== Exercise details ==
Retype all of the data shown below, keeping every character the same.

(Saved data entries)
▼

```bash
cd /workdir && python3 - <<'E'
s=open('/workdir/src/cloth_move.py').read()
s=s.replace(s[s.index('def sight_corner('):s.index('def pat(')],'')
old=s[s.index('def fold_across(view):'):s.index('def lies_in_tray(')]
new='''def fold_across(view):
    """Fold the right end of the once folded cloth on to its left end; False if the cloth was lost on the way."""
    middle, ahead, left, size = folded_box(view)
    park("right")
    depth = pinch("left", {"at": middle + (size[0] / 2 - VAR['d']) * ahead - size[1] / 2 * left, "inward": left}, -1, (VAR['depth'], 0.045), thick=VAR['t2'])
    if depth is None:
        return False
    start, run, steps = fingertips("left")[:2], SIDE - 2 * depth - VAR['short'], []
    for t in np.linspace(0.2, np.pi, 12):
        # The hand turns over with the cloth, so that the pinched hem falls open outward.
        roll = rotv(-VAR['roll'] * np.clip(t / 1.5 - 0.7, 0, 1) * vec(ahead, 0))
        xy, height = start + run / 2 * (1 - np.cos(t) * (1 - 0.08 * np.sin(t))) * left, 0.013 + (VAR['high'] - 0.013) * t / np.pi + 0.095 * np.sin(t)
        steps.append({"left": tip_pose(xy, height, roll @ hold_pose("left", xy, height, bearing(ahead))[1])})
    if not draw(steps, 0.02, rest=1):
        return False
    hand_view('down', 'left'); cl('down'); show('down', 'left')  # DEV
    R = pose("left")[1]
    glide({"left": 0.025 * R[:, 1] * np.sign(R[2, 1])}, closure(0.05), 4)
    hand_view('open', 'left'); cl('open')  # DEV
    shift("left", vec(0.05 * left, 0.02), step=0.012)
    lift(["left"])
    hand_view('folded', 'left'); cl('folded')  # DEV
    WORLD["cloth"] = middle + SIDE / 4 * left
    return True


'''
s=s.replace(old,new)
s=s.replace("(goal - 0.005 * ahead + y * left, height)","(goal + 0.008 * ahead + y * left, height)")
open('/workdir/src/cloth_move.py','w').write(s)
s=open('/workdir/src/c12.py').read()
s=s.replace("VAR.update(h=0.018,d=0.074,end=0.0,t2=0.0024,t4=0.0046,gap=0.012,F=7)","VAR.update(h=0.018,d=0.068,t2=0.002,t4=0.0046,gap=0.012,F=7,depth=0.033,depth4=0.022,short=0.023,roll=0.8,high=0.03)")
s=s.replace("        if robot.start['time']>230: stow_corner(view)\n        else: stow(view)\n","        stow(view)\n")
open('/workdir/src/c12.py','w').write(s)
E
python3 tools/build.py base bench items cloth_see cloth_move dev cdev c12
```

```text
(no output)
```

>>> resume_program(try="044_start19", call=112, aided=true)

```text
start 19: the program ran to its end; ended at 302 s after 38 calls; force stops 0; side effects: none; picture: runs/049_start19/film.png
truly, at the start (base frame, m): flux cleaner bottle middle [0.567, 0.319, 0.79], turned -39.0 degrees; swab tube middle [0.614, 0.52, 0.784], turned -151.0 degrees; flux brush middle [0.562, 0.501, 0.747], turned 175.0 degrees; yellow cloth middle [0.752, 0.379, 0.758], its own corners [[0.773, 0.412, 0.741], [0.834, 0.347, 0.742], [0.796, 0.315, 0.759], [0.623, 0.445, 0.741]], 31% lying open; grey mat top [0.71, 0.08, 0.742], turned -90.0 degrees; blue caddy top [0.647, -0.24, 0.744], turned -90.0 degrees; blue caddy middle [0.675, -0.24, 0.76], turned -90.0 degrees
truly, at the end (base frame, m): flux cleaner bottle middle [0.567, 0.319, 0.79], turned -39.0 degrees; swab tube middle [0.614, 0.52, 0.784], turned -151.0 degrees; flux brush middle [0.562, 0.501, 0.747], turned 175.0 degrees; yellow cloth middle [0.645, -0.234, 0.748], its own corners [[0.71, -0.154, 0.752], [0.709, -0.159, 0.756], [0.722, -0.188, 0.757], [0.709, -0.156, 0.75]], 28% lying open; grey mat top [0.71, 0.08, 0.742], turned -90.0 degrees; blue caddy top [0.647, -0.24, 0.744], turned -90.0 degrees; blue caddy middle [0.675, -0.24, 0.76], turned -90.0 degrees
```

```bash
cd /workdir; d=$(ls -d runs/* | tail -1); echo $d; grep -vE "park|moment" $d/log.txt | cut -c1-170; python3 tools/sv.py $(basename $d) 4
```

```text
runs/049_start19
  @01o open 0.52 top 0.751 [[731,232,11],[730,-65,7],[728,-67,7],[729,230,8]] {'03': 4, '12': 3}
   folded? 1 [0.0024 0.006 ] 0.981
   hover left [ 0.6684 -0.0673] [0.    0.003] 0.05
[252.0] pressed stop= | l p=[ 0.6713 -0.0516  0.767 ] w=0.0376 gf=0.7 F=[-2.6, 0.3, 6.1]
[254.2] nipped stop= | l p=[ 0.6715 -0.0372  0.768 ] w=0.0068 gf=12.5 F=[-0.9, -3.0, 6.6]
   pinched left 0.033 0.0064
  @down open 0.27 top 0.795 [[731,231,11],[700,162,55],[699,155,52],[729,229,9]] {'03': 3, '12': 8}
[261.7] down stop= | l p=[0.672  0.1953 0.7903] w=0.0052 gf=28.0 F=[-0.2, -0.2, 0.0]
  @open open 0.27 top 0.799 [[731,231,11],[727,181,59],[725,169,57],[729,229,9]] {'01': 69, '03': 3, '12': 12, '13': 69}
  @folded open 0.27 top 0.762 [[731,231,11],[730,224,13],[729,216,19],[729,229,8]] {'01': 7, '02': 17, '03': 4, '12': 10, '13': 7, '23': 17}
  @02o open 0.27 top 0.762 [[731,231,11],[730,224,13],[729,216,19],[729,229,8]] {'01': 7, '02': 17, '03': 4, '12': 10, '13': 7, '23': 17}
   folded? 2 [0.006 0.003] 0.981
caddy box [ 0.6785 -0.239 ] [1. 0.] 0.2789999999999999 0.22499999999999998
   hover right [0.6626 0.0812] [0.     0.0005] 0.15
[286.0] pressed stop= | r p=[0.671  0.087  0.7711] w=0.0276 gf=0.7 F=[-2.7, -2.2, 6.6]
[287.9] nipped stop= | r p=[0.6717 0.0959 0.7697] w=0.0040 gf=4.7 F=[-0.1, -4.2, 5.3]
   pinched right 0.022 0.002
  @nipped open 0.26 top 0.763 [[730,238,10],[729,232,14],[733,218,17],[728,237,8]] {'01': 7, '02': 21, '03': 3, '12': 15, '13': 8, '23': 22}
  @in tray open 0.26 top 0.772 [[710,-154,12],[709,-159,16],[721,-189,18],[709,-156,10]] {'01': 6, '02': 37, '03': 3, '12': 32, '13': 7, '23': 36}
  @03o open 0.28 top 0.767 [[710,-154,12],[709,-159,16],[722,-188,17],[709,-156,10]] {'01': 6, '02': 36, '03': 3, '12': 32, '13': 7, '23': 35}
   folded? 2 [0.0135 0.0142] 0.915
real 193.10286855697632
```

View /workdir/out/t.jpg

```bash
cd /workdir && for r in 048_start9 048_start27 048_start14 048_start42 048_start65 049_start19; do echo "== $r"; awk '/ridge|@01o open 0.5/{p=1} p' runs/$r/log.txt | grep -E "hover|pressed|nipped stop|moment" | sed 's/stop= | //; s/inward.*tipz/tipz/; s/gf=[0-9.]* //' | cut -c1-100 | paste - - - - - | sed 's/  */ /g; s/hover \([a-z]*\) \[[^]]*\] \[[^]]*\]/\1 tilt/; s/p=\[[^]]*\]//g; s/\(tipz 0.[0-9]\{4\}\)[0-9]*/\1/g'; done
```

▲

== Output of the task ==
```bash
cd /workdir && python3 - <<'E'
s=open('/workdir/src/cloth_move.py').read()
s=s.replace(s[s.index('def sight_corner('):s.index('def pat(')],'')
old=s[s.index('def fold_across(view):'):s.index('def lies_in_tray(')]
new='''def fold_across(view):
    """Fold the right end of the once folded cloth on to its left end; False if the cloth was lost on the way."""
    middle, ahead, left, size = folded_box(view)
    park("right")
    depth = pinch("left", {"at": middle + (size[0] / 2 - VAR['d']) * ahead - size[1] / 2 * left, "inward": left}, -1, (VAR['depth'], 0.045), thick=VAR['t2'])
    if depth is None:
        return False
    start, run, steps = fingertips("left")[:2], SIDE - 2 * depth - VAR['short'], []
    for t in np.linspace(0.2, np.pi, 12):
        # The hand turns over with the cloth, so that the pinched hem falls open outward.
        roll = rotv(-VAR['roll'] * np.clip(t / 1.5 - 0.7, 0, 1) * vec(ahead, 0))
        xy, height = start + run / 2 * (1 - np.cos(t) * (1 - 0.08 * np.sin(t))) * left, 0.013 + (VAR['high'] - 0.013) * t / np.pi + 0.095 * np.sin(t)
        steps.append({"left": tip_pose(xy, height, roll @ hold_pose("left", xy, height, bearing(ahead))[1])})
    if not draw(steps, 0.02, rest=1):
        return False
    hand_view('down', 'left'); cl('down'); show('down', 'left')  # DEV
    R = pose("left")[1]
    glide({"left": 0.025 * R[:, 1] * np.sign(R[2, 1])}, closure(0.05), 4)
    hand_view('open', 'left'); cl('open')  # DEV
    shift("left", vec(0.05 * left, 0.02), step=0.012)
    lift(["left"])
    hand_view('folded', 'left'); cl('folded')  # DEV
    WORLD["cloth"] = middle + SIDE / 4 * left
    return True


'''
s=s.replace(old,new)
s=s.replace("(goal - 0.005 * ahead + y * left, height)","(goal + 0.008 * ahead + y * left, height)")
open('/workdir/src/cloth_move.py','w').write(s)
s=open('/workdir/src/c12.py').read()
s=s.replace("VAR.update(h=0.018,d=0.074,end=0.0,t2=0.0024,t4=0.0046,gap=0.012,F=7)","VAR.update(h=0.018,d=0.068,t2=0.002,t4=0.0046,gap=0.012,F=7,depth=0.033,depth4=0.022,short=0.023,roll=0.8,high=0.03)")
s=s.replace("        if robot.start['time']>230: stow_corner(view)\n        else: stow(view)\n","        stow(view)\n")
open('/workdir/src/c12.py','w').write(s)
E
python3 tools/build.py base bench items cloth_see cloth_move dev cdev c12
```

```text
(no output)
```

>>> resume_program(try="044_start19", call=112, aided=true)

```text
start 19: the program ran to its end; ended at 302 s after 38 calls; force stops 0; side effects: none; picture: runs/049_start19/film.png
truly, at the start (base frame, m): flux cleaner bottle middle [0.567, 0.319, 0.79], turned -39.0 degrees; swab tube middle [0.614, 0.52, 0.784], turned -151.0 degrees; flux brush middle [0.562, 0.501, 0.747], turned 175.0 degrees; yellow cloth middle [0.752, 0.379, 0.758], its own corners [[0.773, 0.412, 0.741], [0.834, 0.347, 0.742], [0.796, 0.315, 0.759], [0.623, 0.445, 0.741]], 31% lying open; grey mat top [0.71, 0.08, 0.742], turned -90.0 degrees; blue caddy top [0.647, -0.24, 0.744], turned -90.0 degrees; blue caddy middle [0.675, -0.24, 0.76], turned -90.0 degrees
truly, at the end (base frame, m): flux cleaner bottle middle [0.567, 0.319, 0.79], turned -39.0 degrees; swab tube middle [0.614, 0.52, 0.784], turned -151.0 degrees; flux brush middle [0.562, 0.501, 0.747], turned 175.0 degrees; yellow cloth middle [0.645, -0.234, 0.748], its own corners [[0.71, -0.154, 0.752], [0.709, -0.159, 0.756], [0.722, -0.188, 0.757], [0.709, -0.156, 0.75]], 28% lying open; grey mat top [0.71, 0.08, 0.742], turned -90.0 degrees; blue caddy top [0.647, -0.24, 0.744], turned -90.0 degrees; blue caddy middle [0.675, -0.24, 0.76], turned -90.0 degrees
```

```bash
cd /workdir; d=$(ls -d runs/* | tail -1); echo $d; grep -vE "park|moment" $d/log.txt | cut -c1-170; python3 tools/sv.py $(basename $d) 4
```

```text
runs/049_start19
  @01o open 0.52 top 0.751 [[731,232,11],[730,-65,7],[728,-67,7],[729,230,8]] {'03': 4, '12': 3}
   folded? 1 [0.0024 0.006 ] 0.981
   hover left [ 0.6684 -0.0673] [0.    0.003] 0.05
[252.0] pressed stop= | l p=[ 0.6713 -0.0516  0.767 ] w=0.0376 gf=0.7 F=[-2.6, 0.3, 6.1]
[254.2] nipped stop= | l p=[ 0.6715 -0.0372  0.768 ] w=0.0068 gf=12.5 F=[-0.9, -3.0, 6.6]
   pinched left 0.033 0.0064
  @down open 0.27 top 0.795 [[731,231,11],[700,162,55],[699,155,52],[729,229,9]] {'03': 3, '12': 8}
[261.7] down stop= | l p=[0.672  0.1953 0.7903] w=0.0052 gf=28.0 F=[-0.2, -0.2, 0.0]
  @open open 0.27 top 0.799 [[731,231,11],[727,181,59],[725,169,57],[729,229,9]] {'01': 69, '03': 3, '12': 12, '13': 69}
  @folded open 0.27 top 0.762 [[731,231,11],[730,224,13],[729,216,19],[729,229,8]] {'01': 7, '02': 17, '03': 4, '12': 10, '13': 7, '23': 17}
  @02o open 0.27 top 0.762 [[731,231,11],[730,224,13],[729,216,19],[729,229,8]] {'01': 7, '02': 17, '03': 4, '12': 10, '13': 7, '23': 17}
   folded? 2 [0.006 0.003] 0.981
caddy box [ 0.6785 -0.239 ] [1. 0.] 0.2789999999999999 0.22499999999999998
   hover right [0.6626 0.0812] [0.     0.0005] 0.15
[286.0] pressed stop= | r p=[0.671  0.087  0.7711] w=0.0276 gf=0.7 F=[-2.7, -2.2, 6.6]
[287.9] nipped stop= | r p=[0.6717 0.0959 0.7697] w=0.0040 gf=4.7 F=[-0.1, -4.2, 5.3]
   pinched right 0.022 0.002
  @nipped open 0.26 top 0.763 [[730,238,10],[729,232,14],[733,218,17],[728,237,8]] {'01': 7, '02': 21, '03': 3, '12': 15, '13': 8, '23': 22}
  @in tray open 0.26 top 0.772 [[710,-154,12],[709,-159,16],[721,-189,18],[709,-156,10]] {'01': 6, '02': 37, '03': 3, '12': 32, '13': 7, '23': 36}
  @03o open 0.28 top 0.767 [[710,-154,12],[709,-159,16],[722,-188,17],[709,-156,10]] {'01': 6, '02': 36, '03': 3, '12': 32, '13': 7, '23': 35}
   folded? 2 [0.0135 0.0142] 0.915
real 193.10286855697632
```

View /workdir/out/t.jpg

```bash
cd /workdir && for r in 048_start9 048_start27 048_start14 048_start42 048_start65 049_start19; do echo "== $r"; awk '/ridge|@01o open 0.5/{p=1} p' runs/$r/log.txt | grep -E "hover|pressed|nipped stop|moment" | sed 's/stop= | //; s/inward.*tipz/tipz/; s/gf=[0-9.]* //' | cut -c1-100 | paste - - - - - | sed 's/  */ /g; s/hover \([a-z]*\) \[[^]]*\] \[[^]]*\]/\1 tilt/; s/p=\[[^]]*\]//g; s/\(tipz 0.[0-9]\{4\}\)[0-9]*/\1/g'; done
```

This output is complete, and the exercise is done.